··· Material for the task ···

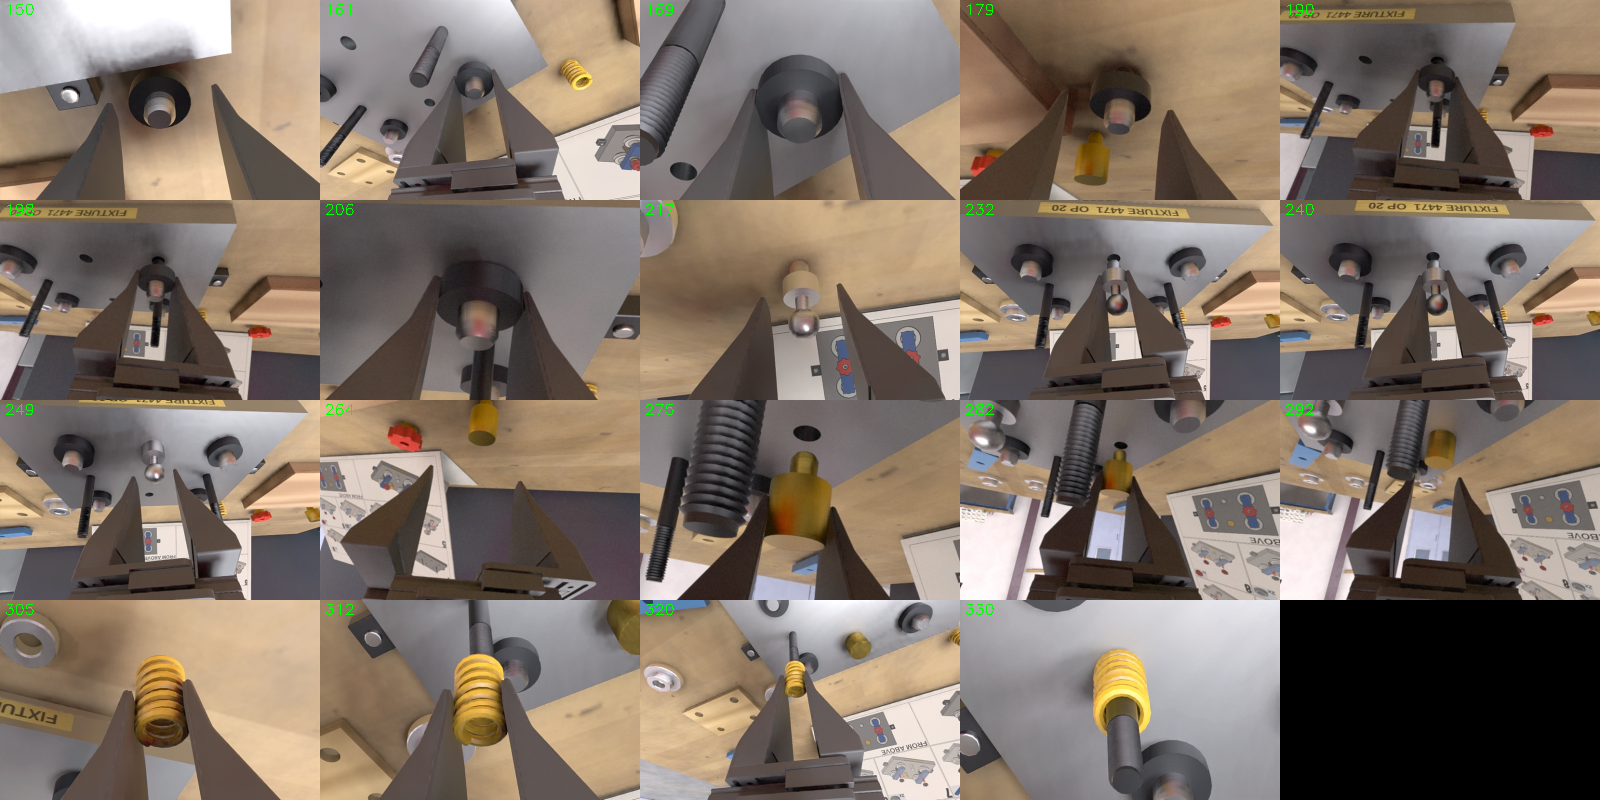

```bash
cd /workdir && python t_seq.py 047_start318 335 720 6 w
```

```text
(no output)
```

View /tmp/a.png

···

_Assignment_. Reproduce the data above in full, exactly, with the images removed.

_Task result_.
```bash
cd /workdir && python t_seq.py 047_start318 335 720 6 w
```

```text
(no output)
```

View /tmp/a.png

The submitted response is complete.